Narrows of the Yadkin

Narrows of the Yadkin
by Zach Schiada
A Spectacular Lake Paddle And Possibly the Best Piedmont Whitewater We Can’t Paddle.
∞ Recently, I took advantage of a rare opportunity (for me) to paddle the Falls Reservoir, which is partly in a location on the Yadkin River formerly known as “The Narrows”. This was a lovely lake paddle, probably my favorite flat water trip to date. I don’t do a lot of lake paddling and driving two hours for a flat water trip is unusual for my paddling habits. I do try to get around to different waterways as often as possible and I was inspired by a recent video by Pete Beck with River Kings, where he paddled this lake. Because of the distance from my home, I had never been able to justify the drive for myself or been able to convince my wife to do a family trip here. When I normally travel more than an hour from my house, I’m driven by the thrill of exploring a river or creek with rapids. Usually I will wake up around 4am so my adventure can be over in time to spend the rest of the weekend with the family.
The weekend of my trip to Falls Reservoir, however, my wife was out of town and I had the four kiddos all by myself. It was the perfect opportunity to get in a lake paddle and I had the luxury of spending as much time away from the house as needed with the added benefit that the house would not be destroyed from the kids eating too much sugary foods and throwing toys all over the place. We loaded up in my little VW Golf TDI to save on fuel, drove the two hours and hiked down to the lake from the Deep Water Camping access. The day was a great one and the gamble with the car on the bumpy 7 mile dirt forest road had paid off with only a third of a tank of fuel burned off when all was said and done. We had a good old family adventure filled with paddling, rope swinging, sightseeing and rock jumping. The sights of the lake and Narrows Dam were spectacular and my kids and I now have a great memory to hold on to.

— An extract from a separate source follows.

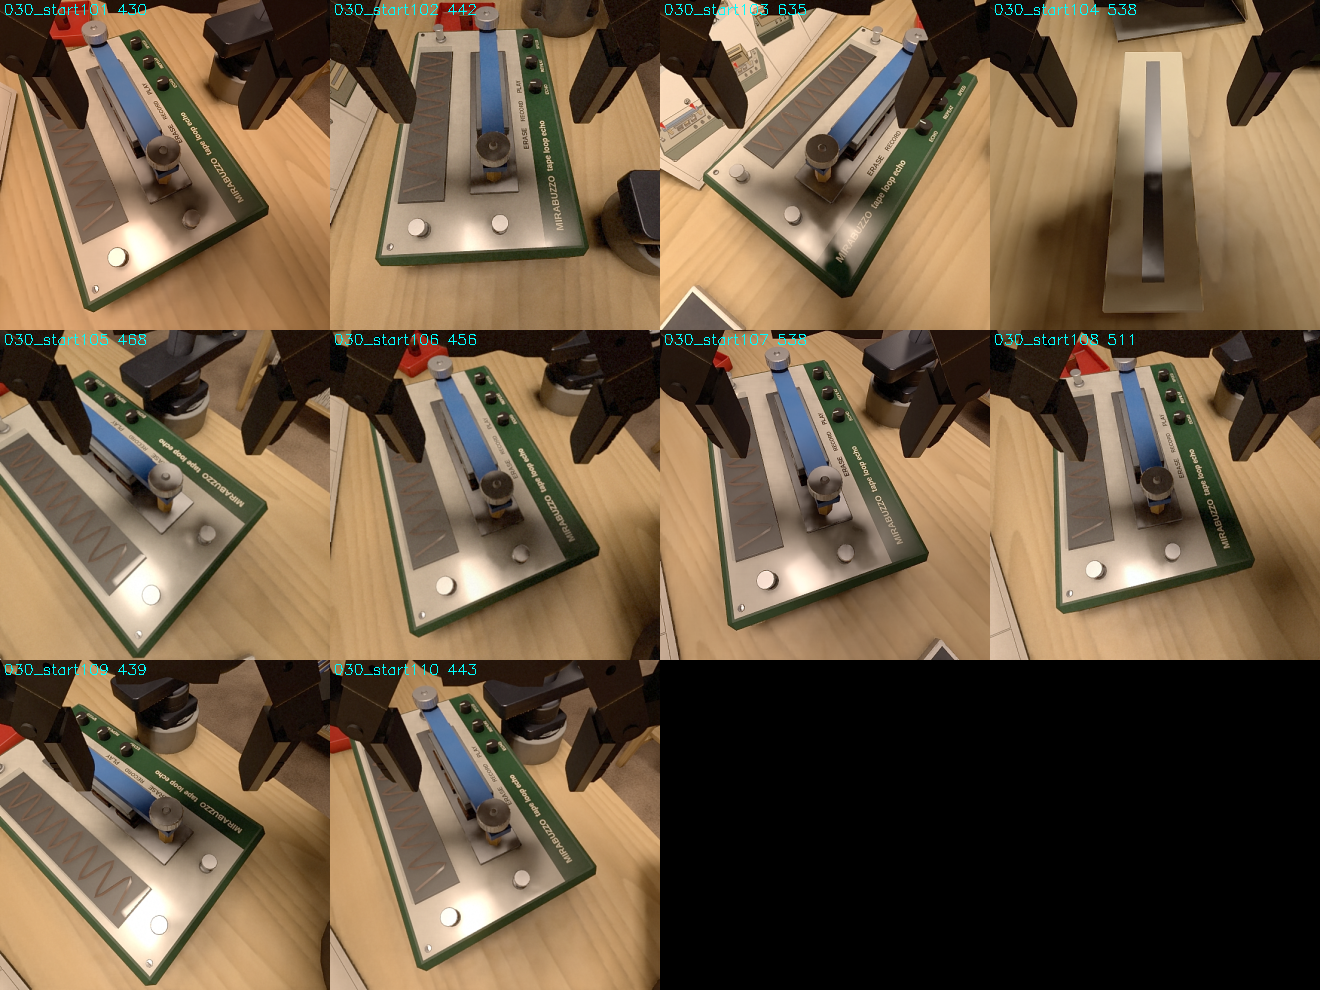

As it stands today, there are approximately 2.4 miles of the Yadkin River in this section that can be paddled unimpeded from the base of Narrows Dam down to the Falls Hydroelectric Dam. Both of these dams are active hydroelectric power generators with Narrows putting out 110.4 Megawatts and Falls putting out 31.1 Megawatts. According to Cube Hydro’s Website (the current owner of both hydroelectric dams), the combined generation between the two is enough to power 58,265 homes for a year.
Most will paddle this section as an up and back trip from the Falls Reservoir boat launch, a 2.25 mile paddle each way or the Deep Water Camp Trail to Narrows Dam, a 1.5 mile trip each way.

The reservoir varies from around 100 ft wide to about 1000 ft wide in areas, and is the smallest of the Yadkin River’s reservoirs. The dams have created some significant depth (up to 200 ft) to the reservoir that, as we saw on our trip, is abrupt in many places along the shoreline creating cliffs. If jumping from such cliffs is something you enjoy doing, make sure to check the depth since some were right next to submerged rocks. Water impounded from the Falls Dam backs up the entire distance when full.
Contrary to my assumptions from our trip, lake elevation levels don’t play a major role in whether there are rapids to play in below the Narrows Dam since water is regulated pretty well. However, during a full release, class 2-3 current emerges with a nice glassy, green wave for surfing with eddy service on either side to paddle back up. I contacted Keith Hendrickson with Cube Hydro, who turned out to be a fellow paddler since the 1970s. He advised that there is no set schedule for such releases since everything is automated based on river flows coordinated with all of the dams in the Lower Yadkin River area at High Rock, Tuckertown, Narrows and then Falls, which are all managed by Cube Hydro. However, the historical flow rate of the releases for Narrows Dam can be found here in order to give some hints on when one might be able to catch this area with a generation flow or to avoid it if preferred. Based on the latest trends at the time of this writing, it looks like late afternoon to early evening are the best bet to catch a release. A horn will sound indicating that a release is about to happen.

We also saw some interesting streambed on the river left channel, just below the spillway for Narrows Dam, which I speculated would create some whitewater features with enough water spilling over, but there are visible spots with rebar sticking out of the rocks, creating a high potential for safety hazards. After our trip, I checked with friends familiar with this side, and I’m told this channel creates advanced whitewater features when there is enough water flowing down the spillway. A friend of mine, Adam Hale says he has paddled this channel, but only once due to the rebar and the possibility of being impaled. While I was unable to find any photos or video of this side being run with decent flow, Discover Uwharrie’s Facebook page has a neat video of what this area looks like at exceptionally high levels here.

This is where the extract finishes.